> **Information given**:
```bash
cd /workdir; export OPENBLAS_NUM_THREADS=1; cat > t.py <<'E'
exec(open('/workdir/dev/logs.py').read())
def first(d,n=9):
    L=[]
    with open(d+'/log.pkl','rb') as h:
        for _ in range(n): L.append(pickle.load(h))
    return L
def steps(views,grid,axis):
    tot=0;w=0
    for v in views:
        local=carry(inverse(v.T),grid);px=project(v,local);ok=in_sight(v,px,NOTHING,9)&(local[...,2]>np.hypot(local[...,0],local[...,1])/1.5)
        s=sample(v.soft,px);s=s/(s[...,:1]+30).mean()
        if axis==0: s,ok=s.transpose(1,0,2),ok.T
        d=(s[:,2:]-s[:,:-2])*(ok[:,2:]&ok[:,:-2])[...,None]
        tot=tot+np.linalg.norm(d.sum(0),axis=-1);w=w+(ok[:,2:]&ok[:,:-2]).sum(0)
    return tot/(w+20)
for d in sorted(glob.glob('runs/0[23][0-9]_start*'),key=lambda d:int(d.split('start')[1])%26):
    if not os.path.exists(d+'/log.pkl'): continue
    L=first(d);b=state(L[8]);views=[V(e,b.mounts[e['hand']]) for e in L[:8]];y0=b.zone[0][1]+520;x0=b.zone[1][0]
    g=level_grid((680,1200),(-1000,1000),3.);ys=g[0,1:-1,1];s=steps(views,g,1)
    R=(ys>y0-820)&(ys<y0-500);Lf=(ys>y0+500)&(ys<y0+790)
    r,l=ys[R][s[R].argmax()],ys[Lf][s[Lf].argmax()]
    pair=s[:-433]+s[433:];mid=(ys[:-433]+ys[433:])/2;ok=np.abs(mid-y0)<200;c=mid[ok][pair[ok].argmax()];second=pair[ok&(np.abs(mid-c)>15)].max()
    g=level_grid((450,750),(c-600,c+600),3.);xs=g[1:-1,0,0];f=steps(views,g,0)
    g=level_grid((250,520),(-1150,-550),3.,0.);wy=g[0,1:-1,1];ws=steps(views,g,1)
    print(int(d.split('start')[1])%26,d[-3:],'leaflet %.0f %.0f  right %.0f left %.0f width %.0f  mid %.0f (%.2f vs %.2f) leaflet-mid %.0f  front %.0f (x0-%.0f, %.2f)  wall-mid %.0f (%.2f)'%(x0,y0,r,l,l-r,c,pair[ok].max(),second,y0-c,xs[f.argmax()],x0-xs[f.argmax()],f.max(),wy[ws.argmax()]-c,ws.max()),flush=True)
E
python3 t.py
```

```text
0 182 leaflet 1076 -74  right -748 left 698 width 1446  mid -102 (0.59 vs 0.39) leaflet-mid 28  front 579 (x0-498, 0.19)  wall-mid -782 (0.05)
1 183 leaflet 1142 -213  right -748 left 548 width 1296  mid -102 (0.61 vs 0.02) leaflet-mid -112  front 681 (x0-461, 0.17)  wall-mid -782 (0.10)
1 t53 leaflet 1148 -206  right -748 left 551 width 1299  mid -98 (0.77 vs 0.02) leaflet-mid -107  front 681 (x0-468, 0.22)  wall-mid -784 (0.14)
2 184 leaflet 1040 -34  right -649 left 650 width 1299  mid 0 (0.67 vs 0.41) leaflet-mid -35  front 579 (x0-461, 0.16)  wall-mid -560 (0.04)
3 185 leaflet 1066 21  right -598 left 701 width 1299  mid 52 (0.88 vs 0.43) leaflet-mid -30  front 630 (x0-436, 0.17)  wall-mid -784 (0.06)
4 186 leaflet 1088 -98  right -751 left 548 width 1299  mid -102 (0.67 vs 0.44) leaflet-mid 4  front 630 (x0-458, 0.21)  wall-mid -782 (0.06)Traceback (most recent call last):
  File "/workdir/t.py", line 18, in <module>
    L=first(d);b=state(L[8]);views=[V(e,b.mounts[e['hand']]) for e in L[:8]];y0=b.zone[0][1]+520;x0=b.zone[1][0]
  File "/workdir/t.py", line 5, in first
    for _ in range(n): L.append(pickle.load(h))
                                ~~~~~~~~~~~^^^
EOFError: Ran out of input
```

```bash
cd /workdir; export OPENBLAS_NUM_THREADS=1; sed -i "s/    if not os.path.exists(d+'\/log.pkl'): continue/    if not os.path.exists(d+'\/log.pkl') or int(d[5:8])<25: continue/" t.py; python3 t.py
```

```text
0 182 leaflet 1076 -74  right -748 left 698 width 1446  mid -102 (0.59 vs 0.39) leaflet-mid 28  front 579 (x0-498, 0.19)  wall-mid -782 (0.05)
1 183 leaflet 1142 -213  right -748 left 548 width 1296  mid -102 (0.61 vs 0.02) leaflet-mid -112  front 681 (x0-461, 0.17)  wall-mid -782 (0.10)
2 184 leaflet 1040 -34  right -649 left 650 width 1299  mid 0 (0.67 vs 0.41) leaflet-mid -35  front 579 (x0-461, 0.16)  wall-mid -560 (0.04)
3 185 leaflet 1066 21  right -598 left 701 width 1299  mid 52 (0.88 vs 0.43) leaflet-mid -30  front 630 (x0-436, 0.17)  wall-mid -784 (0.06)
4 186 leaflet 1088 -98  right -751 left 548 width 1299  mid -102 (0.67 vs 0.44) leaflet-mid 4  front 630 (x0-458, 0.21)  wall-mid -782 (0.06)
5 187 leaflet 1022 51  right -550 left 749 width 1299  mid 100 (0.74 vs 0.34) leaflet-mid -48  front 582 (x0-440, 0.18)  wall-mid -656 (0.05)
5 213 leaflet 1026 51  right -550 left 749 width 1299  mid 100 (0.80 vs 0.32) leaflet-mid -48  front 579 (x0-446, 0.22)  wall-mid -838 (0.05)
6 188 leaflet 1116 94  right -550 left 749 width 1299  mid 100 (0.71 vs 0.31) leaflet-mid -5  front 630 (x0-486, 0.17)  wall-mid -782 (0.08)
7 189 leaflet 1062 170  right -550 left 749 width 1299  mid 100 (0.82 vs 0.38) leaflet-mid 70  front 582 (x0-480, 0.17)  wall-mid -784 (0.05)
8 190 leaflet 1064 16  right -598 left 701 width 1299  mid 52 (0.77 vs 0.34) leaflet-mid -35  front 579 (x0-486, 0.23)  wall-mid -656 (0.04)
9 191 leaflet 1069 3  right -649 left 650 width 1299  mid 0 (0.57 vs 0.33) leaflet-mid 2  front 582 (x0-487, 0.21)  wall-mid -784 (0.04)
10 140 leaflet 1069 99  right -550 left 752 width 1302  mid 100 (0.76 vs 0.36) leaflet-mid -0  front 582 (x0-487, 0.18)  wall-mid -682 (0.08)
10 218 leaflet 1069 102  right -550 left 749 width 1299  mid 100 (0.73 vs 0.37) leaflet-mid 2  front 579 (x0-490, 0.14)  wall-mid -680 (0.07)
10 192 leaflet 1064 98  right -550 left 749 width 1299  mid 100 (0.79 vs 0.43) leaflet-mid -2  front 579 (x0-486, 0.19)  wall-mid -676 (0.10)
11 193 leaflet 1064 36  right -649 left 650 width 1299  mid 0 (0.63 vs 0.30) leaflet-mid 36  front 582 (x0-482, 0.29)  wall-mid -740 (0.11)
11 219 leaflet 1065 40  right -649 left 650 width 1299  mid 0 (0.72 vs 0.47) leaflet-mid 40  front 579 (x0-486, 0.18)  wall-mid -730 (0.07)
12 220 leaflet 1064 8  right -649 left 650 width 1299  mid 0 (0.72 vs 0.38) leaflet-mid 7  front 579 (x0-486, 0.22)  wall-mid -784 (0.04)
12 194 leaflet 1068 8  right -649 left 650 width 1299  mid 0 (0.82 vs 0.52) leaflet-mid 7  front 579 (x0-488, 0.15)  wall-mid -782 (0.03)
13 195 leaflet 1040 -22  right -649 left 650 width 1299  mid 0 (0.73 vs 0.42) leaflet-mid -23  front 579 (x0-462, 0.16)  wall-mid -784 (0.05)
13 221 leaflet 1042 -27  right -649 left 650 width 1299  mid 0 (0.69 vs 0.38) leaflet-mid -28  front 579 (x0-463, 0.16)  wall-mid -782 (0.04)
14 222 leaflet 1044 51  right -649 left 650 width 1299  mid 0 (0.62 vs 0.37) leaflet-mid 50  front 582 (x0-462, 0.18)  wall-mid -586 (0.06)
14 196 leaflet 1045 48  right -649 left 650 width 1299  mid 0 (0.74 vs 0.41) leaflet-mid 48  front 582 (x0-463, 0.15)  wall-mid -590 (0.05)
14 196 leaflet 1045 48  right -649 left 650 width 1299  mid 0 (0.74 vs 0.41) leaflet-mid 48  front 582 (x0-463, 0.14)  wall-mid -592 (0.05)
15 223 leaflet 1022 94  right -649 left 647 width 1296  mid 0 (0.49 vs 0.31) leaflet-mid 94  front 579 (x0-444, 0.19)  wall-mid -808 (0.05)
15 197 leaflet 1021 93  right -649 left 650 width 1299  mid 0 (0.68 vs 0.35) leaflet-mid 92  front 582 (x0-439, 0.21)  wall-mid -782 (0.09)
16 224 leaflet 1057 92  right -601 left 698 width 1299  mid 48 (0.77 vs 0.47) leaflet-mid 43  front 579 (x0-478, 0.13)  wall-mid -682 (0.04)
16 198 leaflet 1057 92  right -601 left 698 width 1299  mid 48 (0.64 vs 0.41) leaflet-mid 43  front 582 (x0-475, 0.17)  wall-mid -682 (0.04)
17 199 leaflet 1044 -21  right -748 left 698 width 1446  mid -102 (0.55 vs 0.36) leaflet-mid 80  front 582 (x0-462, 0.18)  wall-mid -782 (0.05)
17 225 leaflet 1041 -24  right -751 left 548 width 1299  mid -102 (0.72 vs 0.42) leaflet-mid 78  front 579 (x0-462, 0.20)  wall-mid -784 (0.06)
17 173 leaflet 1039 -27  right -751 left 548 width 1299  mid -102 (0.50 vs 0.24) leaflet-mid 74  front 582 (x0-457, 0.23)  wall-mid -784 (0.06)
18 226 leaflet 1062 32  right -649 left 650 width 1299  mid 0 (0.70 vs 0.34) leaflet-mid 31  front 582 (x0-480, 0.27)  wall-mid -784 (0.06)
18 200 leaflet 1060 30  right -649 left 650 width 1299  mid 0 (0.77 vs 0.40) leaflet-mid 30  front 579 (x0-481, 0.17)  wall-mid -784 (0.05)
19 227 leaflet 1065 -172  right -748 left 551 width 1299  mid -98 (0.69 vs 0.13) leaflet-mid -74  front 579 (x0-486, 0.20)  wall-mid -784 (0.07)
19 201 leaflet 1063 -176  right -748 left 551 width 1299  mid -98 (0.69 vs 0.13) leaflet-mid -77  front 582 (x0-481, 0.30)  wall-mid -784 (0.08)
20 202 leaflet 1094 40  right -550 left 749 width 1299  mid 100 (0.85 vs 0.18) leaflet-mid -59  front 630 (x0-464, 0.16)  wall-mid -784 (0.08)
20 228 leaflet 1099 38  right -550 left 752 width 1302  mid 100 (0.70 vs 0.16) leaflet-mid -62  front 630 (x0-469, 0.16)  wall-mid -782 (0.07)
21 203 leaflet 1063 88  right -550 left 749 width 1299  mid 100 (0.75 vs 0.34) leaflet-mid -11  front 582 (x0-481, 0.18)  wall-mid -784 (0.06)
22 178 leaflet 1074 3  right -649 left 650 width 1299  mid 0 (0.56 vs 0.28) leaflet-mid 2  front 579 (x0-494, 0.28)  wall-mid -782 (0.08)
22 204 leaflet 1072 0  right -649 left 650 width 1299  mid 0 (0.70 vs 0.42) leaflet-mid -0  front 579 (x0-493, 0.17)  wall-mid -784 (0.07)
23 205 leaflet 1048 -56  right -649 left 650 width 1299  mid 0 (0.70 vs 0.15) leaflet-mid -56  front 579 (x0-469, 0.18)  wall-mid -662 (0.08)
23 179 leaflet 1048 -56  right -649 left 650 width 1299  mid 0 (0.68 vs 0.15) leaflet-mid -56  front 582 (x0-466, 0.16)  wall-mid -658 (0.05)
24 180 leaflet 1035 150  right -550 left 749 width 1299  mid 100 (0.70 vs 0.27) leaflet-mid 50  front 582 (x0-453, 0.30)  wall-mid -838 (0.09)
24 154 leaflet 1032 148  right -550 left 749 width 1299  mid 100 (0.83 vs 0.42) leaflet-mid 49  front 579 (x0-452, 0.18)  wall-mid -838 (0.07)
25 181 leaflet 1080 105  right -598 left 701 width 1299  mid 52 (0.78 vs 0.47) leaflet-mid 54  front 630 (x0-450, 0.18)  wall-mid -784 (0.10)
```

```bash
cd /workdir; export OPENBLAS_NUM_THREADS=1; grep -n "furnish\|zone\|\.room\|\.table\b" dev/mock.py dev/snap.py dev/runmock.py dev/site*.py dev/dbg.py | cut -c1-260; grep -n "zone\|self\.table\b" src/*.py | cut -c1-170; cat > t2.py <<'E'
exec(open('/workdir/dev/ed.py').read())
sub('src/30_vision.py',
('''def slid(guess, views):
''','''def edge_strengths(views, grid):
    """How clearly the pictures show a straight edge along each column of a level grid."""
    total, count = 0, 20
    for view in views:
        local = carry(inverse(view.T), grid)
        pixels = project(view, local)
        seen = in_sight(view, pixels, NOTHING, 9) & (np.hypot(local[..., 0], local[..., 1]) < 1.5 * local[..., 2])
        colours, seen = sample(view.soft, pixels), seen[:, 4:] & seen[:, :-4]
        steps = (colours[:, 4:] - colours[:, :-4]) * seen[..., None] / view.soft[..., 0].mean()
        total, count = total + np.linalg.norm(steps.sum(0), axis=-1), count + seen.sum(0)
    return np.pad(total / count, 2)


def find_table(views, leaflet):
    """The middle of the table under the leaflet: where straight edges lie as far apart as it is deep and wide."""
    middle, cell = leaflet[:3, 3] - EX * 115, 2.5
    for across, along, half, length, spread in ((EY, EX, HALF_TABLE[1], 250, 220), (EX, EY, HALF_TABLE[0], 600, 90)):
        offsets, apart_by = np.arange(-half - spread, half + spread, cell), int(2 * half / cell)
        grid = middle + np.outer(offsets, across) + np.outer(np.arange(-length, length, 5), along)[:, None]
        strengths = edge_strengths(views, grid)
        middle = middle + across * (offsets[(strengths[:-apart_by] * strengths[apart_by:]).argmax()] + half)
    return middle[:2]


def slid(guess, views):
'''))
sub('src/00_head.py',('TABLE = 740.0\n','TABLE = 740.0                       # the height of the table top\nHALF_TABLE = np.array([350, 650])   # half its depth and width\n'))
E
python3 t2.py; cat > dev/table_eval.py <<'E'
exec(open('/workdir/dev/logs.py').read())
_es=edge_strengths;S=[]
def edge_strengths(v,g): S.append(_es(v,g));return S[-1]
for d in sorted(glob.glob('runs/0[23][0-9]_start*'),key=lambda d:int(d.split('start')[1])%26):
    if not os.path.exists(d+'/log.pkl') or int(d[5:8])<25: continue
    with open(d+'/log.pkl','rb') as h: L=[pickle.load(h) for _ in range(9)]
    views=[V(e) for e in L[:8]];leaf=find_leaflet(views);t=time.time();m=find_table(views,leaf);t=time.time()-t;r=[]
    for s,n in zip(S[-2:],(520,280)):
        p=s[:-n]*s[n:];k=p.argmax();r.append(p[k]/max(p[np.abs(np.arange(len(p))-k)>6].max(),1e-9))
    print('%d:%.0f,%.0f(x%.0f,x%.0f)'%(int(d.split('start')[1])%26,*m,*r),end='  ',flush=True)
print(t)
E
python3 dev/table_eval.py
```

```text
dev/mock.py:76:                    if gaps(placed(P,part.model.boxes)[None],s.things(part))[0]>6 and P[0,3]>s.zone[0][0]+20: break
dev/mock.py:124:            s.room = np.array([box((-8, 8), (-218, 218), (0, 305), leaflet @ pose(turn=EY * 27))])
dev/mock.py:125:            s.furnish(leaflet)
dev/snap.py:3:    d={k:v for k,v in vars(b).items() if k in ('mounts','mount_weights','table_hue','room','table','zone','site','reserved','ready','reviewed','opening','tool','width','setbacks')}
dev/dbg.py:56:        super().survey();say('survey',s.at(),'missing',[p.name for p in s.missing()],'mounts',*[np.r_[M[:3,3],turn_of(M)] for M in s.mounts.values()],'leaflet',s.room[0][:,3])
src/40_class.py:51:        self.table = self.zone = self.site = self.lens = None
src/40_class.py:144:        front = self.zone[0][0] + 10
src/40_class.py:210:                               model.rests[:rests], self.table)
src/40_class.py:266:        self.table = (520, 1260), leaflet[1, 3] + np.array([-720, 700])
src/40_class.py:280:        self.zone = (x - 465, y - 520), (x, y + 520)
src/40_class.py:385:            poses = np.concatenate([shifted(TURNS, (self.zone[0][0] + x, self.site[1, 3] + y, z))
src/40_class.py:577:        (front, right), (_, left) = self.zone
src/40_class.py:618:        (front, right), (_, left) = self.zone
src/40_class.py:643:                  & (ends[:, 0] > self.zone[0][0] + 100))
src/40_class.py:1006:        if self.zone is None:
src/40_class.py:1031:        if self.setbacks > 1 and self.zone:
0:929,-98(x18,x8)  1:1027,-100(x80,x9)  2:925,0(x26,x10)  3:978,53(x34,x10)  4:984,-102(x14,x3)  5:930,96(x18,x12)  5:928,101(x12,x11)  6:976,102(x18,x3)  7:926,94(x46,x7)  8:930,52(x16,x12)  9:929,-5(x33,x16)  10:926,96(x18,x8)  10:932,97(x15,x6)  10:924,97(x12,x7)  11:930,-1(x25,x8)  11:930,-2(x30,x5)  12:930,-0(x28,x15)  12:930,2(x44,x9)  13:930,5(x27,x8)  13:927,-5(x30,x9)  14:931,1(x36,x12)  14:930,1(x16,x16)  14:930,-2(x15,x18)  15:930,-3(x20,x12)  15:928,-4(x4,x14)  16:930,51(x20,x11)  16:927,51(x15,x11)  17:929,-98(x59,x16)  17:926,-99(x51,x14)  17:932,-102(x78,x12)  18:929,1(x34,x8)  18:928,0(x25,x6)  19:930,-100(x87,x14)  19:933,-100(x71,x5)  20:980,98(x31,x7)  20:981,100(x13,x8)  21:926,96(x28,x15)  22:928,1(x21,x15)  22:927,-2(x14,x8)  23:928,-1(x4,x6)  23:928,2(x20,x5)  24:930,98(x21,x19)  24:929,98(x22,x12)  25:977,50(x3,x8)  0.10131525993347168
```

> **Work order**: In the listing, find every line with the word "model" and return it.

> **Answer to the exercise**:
dev/mock.py:76:                    if gaps(placed(P,part.model.boxes)[None],s.things(part))[0]>6 and P[0,3]>s.zone[0][0]+20: break
src/40_class.py:210:                               model.rests[:rests], self.table)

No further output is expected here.